Thursday, November 25, 2010

Udaipur , Day 9

Udaipur, in the state of Rajasthan, is the former historical capital of the Kingdom of Mewar. Jaipur is now the State capital. Udaipur is known as the city of lakes and is called the "Venice of the East". It is known for its Rajput era palaces, many of which have been converted into luxury hotels.

We arrived at the hotel I chose....turns out it was the former hunting lodge of the current royal family of Rajasthan. The current king or Maharani, owns a ton of properties all over the area. When India became an independent country, the Maharajas of all the states didn't do much but cede power to the new government. They had to give up some of their very expansive lands but managed to keep their palaces and other very prime properties. Some of these are open to the public who are charged admission....all the revenue goes into the royal coffers. This is true for every state in India. The kings of some states are better than others and give back to help the people....others don't. There are no state or country rules that force them to share their revenues and they are taxed a very low, flat rate. Parts of many of the palaces have been turned into hotels and are considered heritage properties. This particular king is not known to be the most generous and the road to this particular property needs major repairs. It is said that his son is better.
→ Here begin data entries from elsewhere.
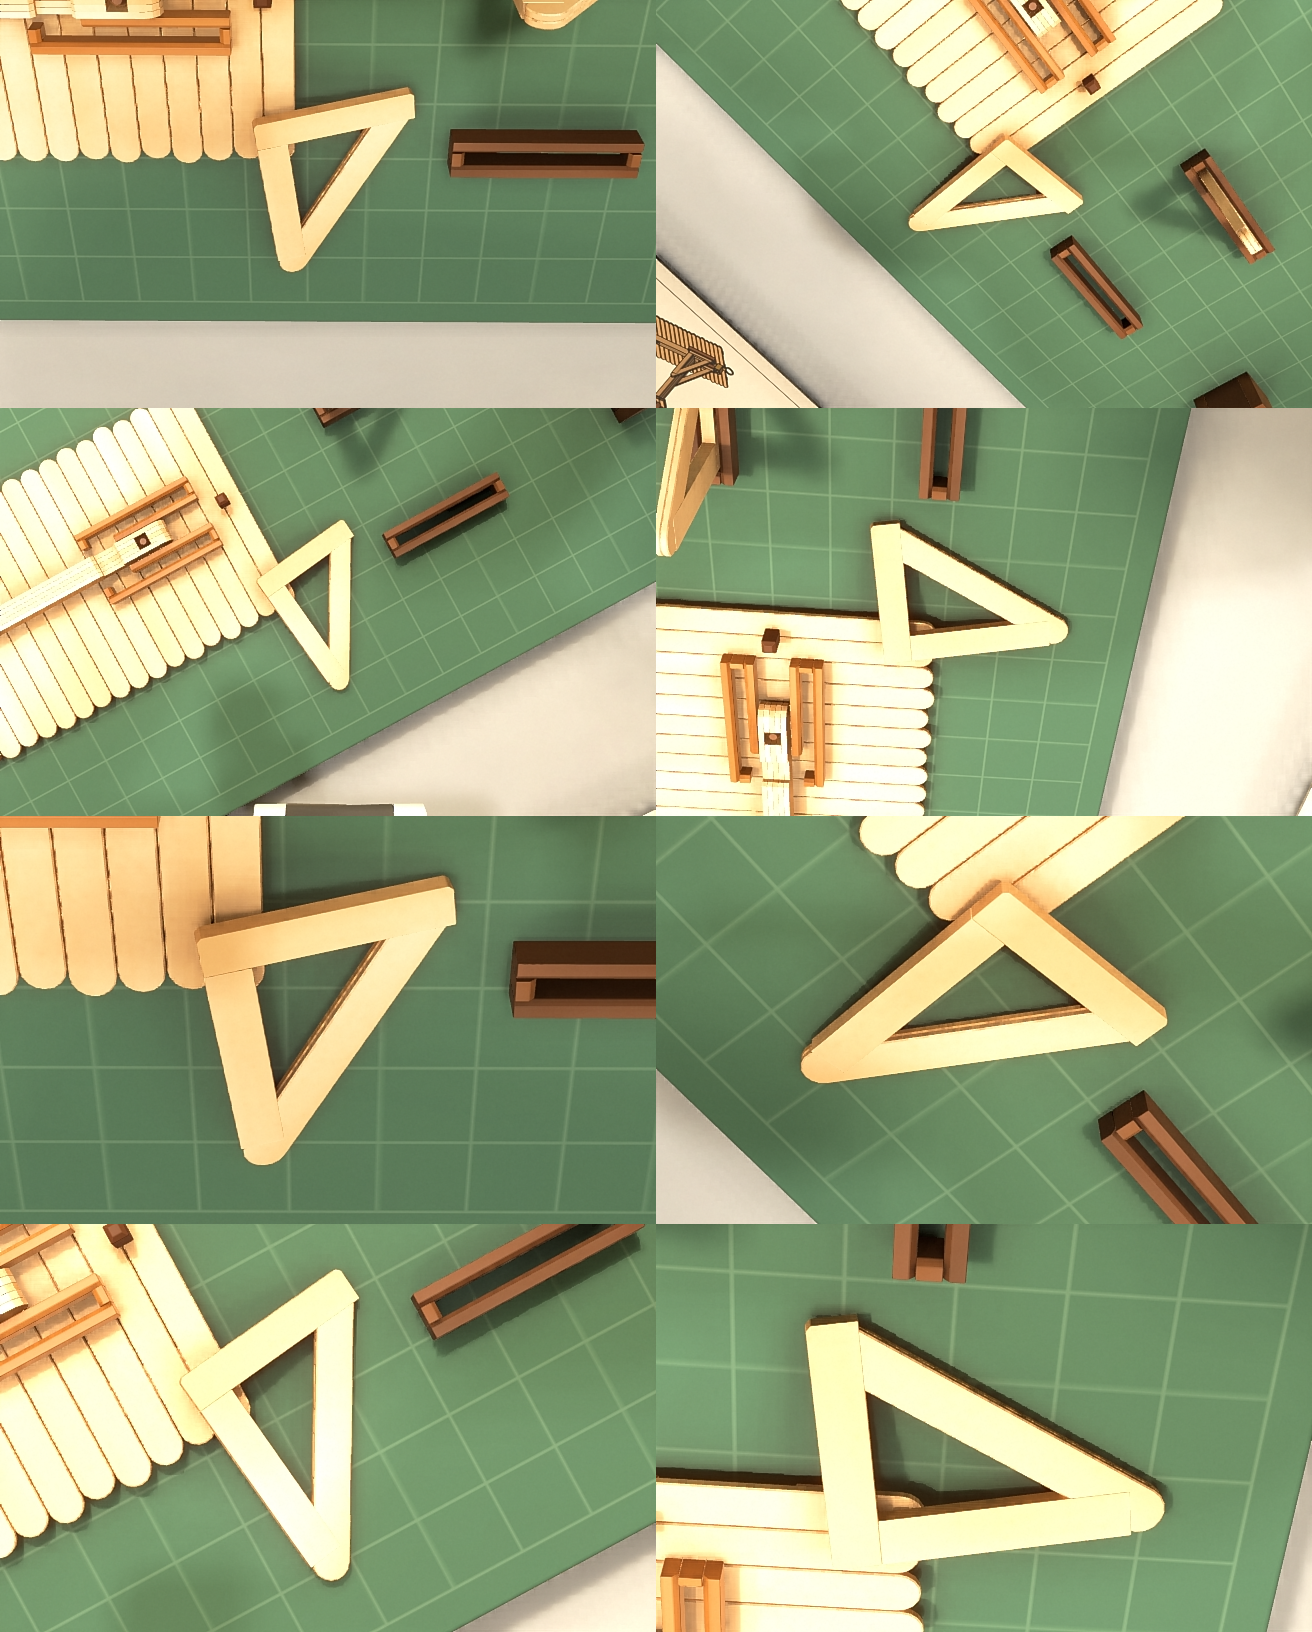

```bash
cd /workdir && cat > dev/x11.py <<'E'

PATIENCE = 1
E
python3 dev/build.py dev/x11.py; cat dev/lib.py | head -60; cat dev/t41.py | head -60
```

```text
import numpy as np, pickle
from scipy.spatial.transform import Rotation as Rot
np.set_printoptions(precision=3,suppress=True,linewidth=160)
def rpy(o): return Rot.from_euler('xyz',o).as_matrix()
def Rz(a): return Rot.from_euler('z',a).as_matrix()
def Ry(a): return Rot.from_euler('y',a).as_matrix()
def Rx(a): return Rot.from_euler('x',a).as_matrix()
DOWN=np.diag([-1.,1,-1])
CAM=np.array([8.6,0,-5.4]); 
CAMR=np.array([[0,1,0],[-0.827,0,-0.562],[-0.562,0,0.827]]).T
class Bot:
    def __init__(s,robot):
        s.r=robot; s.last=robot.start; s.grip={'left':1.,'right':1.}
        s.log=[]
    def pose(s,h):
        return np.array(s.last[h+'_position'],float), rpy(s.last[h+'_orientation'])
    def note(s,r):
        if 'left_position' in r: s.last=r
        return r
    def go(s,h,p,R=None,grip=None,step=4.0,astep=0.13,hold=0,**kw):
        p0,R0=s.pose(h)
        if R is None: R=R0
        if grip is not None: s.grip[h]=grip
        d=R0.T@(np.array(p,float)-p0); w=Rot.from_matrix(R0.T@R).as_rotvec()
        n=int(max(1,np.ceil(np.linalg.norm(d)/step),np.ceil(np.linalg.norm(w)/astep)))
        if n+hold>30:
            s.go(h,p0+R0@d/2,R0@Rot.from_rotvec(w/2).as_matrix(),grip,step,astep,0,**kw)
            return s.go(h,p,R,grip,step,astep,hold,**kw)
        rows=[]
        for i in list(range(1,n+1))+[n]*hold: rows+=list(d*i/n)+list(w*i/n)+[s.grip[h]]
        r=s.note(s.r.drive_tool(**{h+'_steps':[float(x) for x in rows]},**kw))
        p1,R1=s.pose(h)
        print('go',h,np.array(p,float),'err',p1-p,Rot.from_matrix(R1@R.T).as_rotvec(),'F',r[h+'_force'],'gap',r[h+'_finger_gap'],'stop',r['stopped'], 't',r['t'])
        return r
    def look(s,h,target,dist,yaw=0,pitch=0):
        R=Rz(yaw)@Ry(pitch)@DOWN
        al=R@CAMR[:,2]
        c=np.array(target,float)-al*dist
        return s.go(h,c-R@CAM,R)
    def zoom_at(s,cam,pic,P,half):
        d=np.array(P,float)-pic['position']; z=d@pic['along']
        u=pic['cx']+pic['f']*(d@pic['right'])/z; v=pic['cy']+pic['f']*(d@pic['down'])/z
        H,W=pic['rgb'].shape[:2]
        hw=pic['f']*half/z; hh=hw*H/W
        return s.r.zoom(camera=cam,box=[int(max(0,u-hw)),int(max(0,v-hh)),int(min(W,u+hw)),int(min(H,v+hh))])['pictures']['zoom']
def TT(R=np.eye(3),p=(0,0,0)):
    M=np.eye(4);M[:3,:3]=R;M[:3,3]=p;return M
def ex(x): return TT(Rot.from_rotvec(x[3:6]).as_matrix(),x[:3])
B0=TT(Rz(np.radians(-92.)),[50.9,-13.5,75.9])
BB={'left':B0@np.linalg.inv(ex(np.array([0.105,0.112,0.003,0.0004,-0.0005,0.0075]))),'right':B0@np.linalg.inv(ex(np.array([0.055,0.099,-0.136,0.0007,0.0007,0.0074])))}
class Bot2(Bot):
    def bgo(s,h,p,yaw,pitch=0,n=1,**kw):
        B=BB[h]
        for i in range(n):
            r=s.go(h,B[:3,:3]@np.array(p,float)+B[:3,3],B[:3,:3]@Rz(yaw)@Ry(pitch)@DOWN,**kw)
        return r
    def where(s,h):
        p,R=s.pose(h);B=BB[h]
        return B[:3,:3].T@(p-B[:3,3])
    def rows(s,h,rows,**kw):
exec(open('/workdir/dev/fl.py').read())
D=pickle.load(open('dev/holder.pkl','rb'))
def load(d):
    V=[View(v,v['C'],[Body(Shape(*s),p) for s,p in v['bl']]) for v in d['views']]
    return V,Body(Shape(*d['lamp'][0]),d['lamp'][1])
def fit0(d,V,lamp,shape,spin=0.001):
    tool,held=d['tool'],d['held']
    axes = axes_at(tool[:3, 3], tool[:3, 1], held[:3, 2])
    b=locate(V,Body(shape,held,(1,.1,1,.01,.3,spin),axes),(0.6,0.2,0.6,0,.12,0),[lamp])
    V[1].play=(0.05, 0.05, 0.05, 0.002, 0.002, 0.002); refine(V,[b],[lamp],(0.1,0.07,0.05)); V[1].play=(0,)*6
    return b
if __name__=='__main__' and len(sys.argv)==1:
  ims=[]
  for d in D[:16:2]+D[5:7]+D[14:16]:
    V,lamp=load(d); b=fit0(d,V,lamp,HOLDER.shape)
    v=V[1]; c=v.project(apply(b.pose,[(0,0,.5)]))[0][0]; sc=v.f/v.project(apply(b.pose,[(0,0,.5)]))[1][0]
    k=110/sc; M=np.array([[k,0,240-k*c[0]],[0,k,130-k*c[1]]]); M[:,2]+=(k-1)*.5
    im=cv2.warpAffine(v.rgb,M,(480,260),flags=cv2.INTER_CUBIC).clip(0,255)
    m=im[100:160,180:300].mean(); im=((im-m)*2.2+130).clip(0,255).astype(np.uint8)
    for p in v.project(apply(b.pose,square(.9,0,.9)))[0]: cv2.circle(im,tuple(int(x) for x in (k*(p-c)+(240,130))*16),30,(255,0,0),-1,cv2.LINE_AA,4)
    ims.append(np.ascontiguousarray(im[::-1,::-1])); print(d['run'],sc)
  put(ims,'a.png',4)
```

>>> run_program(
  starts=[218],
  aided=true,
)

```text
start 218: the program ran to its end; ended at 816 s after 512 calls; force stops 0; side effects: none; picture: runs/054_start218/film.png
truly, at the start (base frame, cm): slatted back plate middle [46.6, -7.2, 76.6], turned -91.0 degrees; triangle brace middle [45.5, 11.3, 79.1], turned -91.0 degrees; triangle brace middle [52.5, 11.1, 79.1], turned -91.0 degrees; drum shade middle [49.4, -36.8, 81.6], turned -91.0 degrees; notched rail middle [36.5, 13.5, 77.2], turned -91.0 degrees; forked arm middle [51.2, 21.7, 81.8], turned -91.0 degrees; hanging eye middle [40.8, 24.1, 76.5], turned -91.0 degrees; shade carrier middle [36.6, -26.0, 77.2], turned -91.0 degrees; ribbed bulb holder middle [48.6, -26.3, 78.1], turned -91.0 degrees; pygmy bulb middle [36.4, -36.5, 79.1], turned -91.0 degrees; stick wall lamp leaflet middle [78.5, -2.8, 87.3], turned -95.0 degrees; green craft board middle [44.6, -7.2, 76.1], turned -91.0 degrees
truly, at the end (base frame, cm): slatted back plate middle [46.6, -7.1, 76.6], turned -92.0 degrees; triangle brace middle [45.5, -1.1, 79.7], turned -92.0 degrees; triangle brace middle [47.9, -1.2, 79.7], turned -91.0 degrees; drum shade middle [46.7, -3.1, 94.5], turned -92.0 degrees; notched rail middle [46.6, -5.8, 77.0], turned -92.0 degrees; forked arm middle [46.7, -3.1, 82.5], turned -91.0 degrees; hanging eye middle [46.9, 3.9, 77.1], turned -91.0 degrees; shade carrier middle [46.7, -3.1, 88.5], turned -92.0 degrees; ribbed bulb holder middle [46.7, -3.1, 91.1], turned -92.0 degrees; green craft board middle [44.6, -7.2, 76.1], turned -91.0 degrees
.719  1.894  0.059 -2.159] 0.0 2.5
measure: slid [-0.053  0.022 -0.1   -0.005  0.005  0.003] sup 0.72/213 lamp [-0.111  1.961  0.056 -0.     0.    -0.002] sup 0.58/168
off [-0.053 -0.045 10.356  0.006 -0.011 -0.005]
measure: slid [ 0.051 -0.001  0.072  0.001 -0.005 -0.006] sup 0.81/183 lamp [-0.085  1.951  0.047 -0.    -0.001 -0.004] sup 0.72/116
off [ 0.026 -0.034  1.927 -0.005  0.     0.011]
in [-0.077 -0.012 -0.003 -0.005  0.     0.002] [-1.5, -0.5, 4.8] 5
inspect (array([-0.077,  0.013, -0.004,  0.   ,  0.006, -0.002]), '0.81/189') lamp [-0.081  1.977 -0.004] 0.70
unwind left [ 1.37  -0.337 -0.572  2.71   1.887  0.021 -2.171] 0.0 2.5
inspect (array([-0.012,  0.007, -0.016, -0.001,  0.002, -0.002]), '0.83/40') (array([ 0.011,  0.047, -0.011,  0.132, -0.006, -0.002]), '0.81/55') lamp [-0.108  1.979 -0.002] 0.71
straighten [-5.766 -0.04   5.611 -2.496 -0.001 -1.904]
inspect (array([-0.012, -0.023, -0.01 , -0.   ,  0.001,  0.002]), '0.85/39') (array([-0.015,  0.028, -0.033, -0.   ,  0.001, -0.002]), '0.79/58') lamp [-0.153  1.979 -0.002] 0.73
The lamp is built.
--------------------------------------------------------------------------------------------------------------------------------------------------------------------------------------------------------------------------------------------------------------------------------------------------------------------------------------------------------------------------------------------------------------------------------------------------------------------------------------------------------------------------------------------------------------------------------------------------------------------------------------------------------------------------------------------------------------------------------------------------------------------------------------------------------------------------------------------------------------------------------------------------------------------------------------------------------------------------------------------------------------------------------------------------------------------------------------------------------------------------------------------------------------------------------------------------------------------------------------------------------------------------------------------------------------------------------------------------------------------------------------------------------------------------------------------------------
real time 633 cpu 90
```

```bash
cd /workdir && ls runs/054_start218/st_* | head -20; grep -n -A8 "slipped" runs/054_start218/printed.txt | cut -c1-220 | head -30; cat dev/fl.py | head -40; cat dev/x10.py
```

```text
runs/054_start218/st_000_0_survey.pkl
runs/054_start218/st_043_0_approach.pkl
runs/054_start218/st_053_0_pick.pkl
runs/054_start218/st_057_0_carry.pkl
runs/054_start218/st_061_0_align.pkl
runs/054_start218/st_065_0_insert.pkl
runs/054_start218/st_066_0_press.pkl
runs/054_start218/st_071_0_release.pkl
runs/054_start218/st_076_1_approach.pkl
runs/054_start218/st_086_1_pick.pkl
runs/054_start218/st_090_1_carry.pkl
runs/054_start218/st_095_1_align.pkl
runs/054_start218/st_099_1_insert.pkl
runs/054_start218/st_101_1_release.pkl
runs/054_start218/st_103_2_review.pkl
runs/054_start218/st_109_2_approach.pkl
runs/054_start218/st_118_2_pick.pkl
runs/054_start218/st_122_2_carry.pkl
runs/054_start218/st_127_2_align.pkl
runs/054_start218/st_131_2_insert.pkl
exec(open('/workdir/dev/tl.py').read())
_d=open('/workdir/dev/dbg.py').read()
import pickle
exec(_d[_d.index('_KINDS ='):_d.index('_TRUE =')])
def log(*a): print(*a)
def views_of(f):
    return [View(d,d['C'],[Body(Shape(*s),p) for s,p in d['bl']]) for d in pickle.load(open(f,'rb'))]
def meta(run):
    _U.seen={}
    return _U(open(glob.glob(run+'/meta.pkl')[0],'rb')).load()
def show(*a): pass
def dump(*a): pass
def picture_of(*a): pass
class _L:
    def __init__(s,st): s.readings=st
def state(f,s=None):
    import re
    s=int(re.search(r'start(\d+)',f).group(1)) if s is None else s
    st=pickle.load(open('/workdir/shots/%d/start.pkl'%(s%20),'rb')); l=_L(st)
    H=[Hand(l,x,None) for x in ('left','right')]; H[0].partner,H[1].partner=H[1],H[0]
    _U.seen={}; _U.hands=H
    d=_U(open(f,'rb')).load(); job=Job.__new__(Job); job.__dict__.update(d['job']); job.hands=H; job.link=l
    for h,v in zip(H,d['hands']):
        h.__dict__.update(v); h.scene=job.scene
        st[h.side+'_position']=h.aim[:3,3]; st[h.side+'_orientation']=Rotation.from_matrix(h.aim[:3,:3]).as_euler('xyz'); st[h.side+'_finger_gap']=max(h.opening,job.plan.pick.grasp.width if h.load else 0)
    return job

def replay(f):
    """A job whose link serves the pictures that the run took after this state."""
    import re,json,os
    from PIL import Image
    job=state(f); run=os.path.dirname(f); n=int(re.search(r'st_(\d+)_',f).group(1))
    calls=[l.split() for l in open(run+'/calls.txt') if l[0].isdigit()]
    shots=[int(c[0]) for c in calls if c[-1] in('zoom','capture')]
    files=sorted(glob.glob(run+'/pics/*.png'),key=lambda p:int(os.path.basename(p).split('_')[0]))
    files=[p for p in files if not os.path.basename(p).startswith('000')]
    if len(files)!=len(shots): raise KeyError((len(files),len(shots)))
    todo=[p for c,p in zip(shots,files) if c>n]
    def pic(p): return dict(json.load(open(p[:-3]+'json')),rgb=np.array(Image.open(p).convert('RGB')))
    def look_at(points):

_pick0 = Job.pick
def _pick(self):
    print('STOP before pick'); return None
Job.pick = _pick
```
Back to the hotel....the current king turned this property into a preserve and a working farm. There are deer, peacocks, chickens, cows, etc. He also breeds polo ponies. We got to see some week old foals and the rest of his horses.
I got a private tour! The paddocks were right by where we checked in and I had walked over to where some of the horses were. I went to befriend some of them and they could see that I knew how to handle them. ( I use to own a horse). That was when I was offered a private tour of the stables. My husband says I had this huge grin on my face. I was happy as a pig in shit!  Dinner was quite good and again the staff went out of their way to make sure I had something to eat that I would like. I have found that I totally detest cilantro. It is in almost everything so I now ask that they leave the leaves out. We slept well.

Ned and our guide
Our guide met us the next morning and a new adventure started. Udaipur is a very colorful and busy city. As usual the honking of horns is the overriding sound everywhere. You start to get used to it after a while. We had a good and knowledgeable guide who was also very friendly. We hit some of the historical forts and palaces and you cannot but stand in awe of some of the engineering feats, especially for the times. Security from warring states was always a top priority and cities were built for safety. There was usually an outer wall with gates, a moat, and an inner wall. The gates in the inner city were only 1 elephant wide. The huge wooden doors had spikes on them at man head hight sitting on an elephant. The palaces were usually built over several hundred years so additions were everywhere. There were the kings private quarters, his queens chambers, and an area for his harem. The king was only allowed one wife, although in years of Muslim rule, the Muslim rulers were allowed 3. You can see Mogul influence all over Rajasthan, but they were predominantly Hindu. Every where you go there are small and large temples dedicated to the Hindu gods. Ganesh is all over the place....he is kind of cute. Our first stop was the Sas Bahu temple. These 2 temples were constructed in the 10th century and dedicated to Lord Vishnu. There are 2 temples here and they are known as the mother-in-law and daughter-in-law temples because of their close proximity to each other as they would be in a typical Indian household. These are very elaborately carved and decorated.

local corner store

The countryside is mainly agricultural and the climate is tropical. Farming is mostly done by hand here as well although the larger tracts of land are prepared with a tractor. Harvesting of sugar cane and summer crops is going on now and they are starting to replant the fields with winter crops. Until this past year, India was in a drought but they had a good monsoon season....we have been having some unusual rainy weather the past few weeks and that is both good and bad. The farmers collect the left over corn, sorghum, and sugar cane stalks to feed their cattle..they need it to dry out or it gets ruined. The women seem to do most of the work! There is very little protection from the elements. As I  mentioned earlier, living is pretty much out of doors. It is warm in the winter. It was down in the 70's and the locals were all bundled up in their blankets! I thought I was the only one who thought it was cold when the temp dropped below 80, haha.    

Our next stop was the City Palace. There has been some extensive restoration done here and you can see the opulence and beautiful inlays and painting. Please see the album at top right for a lot more pictures.  We started our minor shopping spree late this afternoon :-).  Dinner was lovely back at the lodge, again with the kitchen staff doing their best to accommodate my pain in the ass palate.